Final Judgment (Conclusion)

The Supreme Court concluded that the High Court's judgment was erroneous. It held that the first appeal was not barred by res judicata and that the delay in filing the second appeal should have been condoned. Consequently, the Supreme Court allowed the appeals, set aside the judgment of the High Court, and remanded the case for a fresh decision on its merits.

Summary of the Original Judgment

In essence, the Supreme Court held that where multiple appeals arise from a single suit and are disposed of by a common judgment, the principle of res judicata does not bar one appeal if another is dismissed on a technicality like limitation. The court clarified that the substance of the matter lies in the singular judgment, not in the number of decrees formally drawn up. It also affirmed that a conflict of judicial authority on a point of law can be considered "sufficient cause" for condoning delay under Section 5 of the Limitation Act.

Why is Narhari v. Shankar a Must-Read for Legal Professionals?
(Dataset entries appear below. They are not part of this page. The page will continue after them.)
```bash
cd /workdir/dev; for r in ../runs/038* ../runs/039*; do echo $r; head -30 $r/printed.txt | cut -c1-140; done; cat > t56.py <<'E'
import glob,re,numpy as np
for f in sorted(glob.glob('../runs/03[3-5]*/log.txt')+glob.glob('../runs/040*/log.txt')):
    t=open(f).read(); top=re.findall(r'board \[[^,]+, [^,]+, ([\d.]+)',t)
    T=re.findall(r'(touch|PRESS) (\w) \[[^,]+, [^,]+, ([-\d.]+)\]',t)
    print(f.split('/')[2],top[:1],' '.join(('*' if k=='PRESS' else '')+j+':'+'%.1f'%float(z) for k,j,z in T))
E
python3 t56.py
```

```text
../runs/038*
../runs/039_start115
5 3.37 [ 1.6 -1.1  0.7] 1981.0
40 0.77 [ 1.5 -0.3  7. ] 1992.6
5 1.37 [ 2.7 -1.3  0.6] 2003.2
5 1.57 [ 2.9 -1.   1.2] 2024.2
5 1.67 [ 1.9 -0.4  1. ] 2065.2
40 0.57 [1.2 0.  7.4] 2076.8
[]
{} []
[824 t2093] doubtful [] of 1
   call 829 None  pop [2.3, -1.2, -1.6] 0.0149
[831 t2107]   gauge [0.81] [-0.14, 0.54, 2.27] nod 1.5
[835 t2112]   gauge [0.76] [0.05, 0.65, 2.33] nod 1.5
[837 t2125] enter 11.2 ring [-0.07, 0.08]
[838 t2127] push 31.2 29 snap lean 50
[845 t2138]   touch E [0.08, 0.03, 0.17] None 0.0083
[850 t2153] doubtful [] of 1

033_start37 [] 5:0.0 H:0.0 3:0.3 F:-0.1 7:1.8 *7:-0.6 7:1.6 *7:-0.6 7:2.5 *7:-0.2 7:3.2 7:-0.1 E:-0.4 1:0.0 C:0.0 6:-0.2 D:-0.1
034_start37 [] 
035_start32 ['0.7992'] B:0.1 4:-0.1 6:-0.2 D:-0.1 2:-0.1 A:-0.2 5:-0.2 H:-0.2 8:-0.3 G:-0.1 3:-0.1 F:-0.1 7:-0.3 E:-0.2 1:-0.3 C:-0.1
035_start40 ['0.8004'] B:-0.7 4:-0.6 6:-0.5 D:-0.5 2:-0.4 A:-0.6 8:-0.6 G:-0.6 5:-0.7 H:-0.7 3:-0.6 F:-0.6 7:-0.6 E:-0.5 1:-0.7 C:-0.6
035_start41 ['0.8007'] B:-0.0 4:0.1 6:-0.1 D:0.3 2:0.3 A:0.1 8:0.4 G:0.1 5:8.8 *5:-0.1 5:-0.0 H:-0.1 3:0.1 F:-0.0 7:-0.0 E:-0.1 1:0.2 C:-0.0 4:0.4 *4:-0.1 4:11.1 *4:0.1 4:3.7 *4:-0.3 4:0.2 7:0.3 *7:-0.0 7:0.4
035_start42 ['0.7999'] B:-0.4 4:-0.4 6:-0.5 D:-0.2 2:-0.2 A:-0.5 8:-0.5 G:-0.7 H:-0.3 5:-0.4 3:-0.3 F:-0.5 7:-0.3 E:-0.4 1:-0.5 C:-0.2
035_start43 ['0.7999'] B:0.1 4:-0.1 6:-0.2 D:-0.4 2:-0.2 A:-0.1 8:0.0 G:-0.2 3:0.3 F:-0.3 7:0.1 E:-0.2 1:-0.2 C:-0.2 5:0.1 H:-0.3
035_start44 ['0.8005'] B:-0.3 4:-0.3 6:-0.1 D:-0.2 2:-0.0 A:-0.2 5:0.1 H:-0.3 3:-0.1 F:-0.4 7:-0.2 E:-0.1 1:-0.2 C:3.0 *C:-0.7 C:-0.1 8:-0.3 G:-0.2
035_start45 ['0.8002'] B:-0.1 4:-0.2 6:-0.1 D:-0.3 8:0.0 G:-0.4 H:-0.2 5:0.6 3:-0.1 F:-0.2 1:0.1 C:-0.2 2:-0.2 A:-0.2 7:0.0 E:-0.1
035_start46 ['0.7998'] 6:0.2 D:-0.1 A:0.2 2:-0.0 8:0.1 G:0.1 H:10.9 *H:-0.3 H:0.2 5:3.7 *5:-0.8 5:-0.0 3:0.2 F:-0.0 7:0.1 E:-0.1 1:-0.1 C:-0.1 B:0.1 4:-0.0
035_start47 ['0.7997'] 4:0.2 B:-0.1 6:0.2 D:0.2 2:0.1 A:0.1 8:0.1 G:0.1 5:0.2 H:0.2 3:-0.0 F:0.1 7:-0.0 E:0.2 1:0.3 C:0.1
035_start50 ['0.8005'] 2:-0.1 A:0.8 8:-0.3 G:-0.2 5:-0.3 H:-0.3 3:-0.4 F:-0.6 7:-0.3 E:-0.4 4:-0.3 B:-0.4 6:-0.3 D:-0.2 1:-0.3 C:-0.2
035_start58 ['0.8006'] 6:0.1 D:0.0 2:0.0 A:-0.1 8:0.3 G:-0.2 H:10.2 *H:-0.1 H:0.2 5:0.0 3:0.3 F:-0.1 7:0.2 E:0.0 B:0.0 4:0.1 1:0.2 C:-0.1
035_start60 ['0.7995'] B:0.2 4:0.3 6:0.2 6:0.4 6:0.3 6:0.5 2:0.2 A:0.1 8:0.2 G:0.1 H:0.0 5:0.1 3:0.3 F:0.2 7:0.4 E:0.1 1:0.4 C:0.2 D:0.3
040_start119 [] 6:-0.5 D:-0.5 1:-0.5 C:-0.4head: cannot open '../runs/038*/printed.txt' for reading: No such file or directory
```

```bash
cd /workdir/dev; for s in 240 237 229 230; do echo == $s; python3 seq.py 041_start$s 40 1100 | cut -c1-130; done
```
  • For Practicing Lawyers: This judgment is a vital tool for arguing against the dismissal of appeals on hyper-technical grounds. It reinforces the legal principle that procedural rules should serve the cause of justice, not defeat it. It provides a strong precedent for cases where a single judgment gives rise to multiple decrees.
  • For Law Students: This case is an excellent illustration of the judicial interpretation of res judicata and the Limitation Act. It teaches the importance of looking beyond procedural forms to the substantive issues of a case and demonstrates how courts balance the principles of finality and fairness.

Disclaimer: The information provided in this article is for informational purposes only and does not constitute legal advice. For advice on specific legal issues, please consult with a qualified legal professional.